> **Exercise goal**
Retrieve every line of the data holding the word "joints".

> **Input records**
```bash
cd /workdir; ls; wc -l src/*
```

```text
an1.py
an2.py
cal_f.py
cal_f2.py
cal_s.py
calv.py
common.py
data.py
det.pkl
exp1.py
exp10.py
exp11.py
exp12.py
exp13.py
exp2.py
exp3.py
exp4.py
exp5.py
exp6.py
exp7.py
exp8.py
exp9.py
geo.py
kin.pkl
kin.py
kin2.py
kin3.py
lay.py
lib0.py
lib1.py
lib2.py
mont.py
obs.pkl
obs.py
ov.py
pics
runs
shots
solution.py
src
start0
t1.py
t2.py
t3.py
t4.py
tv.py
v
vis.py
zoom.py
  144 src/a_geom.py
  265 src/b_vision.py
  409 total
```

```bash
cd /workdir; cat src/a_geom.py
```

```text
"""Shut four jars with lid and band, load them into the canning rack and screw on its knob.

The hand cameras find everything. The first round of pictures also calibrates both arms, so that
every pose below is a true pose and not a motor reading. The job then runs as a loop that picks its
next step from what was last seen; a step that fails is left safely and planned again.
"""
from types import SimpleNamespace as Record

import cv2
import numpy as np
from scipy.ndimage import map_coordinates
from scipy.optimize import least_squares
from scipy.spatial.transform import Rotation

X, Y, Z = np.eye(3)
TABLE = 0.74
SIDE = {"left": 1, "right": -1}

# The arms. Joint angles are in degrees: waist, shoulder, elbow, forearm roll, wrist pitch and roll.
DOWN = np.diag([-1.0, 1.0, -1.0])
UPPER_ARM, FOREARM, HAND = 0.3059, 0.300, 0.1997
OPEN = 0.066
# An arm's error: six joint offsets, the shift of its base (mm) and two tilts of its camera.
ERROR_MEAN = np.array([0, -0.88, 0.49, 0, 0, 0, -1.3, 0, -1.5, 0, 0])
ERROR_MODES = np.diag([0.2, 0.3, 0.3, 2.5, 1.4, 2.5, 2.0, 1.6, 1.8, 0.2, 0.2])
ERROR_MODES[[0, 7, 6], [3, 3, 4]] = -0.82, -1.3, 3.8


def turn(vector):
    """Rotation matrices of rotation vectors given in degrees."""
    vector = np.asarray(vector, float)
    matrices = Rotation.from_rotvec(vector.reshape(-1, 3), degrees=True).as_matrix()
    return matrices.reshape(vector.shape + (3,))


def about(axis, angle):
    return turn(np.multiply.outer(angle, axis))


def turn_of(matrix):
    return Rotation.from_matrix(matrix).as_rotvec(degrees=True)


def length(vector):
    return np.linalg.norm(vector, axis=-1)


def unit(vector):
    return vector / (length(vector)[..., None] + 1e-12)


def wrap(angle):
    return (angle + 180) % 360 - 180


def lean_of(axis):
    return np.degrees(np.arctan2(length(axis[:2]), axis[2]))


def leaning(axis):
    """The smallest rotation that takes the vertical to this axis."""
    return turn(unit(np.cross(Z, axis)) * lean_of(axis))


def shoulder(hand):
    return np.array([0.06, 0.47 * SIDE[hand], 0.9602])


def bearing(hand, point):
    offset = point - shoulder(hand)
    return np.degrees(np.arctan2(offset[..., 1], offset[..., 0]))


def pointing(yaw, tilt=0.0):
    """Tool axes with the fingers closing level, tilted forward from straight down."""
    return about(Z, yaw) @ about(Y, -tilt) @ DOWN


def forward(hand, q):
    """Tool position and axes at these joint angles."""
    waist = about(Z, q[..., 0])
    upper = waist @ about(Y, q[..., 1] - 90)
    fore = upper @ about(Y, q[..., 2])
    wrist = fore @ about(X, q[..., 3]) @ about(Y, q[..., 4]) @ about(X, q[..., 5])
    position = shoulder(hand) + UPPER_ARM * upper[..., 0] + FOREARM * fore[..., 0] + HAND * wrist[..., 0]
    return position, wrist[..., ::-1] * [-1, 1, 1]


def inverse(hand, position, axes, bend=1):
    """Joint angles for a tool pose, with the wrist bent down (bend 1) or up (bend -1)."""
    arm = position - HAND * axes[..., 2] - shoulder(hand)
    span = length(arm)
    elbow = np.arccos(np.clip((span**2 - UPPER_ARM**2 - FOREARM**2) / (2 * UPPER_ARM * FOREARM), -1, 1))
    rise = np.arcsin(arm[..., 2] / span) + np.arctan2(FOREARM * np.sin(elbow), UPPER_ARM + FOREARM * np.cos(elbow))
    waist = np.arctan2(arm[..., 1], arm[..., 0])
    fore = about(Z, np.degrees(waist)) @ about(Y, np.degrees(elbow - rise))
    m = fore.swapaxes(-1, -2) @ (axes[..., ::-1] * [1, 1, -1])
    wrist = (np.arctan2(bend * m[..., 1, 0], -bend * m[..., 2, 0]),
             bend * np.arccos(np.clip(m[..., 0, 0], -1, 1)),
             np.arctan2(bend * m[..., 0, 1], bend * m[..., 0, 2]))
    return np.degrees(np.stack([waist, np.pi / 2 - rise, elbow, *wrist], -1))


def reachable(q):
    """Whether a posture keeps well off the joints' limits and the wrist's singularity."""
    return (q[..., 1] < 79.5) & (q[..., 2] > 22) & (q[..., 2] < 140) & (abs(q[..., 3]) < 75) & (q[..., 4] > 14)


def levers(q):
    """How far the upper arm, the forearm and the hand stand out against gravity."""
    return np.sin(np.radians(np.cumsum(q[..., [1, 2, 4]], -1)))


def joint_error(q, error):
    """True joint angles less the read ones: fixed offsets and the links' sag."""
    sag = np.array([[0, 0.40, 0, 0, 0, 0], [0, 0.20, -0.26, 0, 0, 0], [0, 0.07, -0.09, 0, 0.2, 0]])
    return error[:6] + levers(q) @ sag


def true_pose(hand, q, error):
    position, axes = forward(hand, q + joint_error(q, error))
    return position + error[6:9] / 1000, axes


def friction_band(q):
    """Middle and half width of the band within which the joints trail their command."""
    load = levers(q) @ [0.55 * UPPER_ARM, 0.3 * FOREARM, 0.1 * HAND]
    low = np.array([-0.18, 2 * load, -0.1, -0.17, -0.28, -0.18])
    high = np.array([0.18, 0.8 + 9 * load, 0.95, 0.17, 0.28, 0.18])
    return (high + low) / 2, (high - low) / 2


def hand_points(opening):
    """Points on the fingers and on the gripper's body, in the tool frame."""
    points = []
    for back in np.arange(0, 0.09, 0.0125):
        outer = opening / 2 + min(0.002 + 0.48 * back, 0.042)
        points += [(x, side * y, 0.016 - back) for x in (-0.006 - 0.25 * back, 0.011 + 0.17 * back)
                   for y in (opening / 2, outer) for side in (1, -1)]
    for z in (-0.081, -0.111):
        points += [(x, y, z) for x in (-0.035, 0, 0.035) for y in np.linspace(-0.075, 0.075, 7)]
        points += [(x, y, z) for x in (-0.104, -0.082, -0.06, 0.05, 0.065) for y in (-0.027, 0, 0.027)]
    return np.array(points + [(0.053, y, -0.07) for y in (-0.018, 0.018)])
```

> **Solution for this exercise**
    """Whether a posture keeps well off the joints' limits and the wrist's singularity."""
    """Middle and half width of the band within which the joints trail their command."""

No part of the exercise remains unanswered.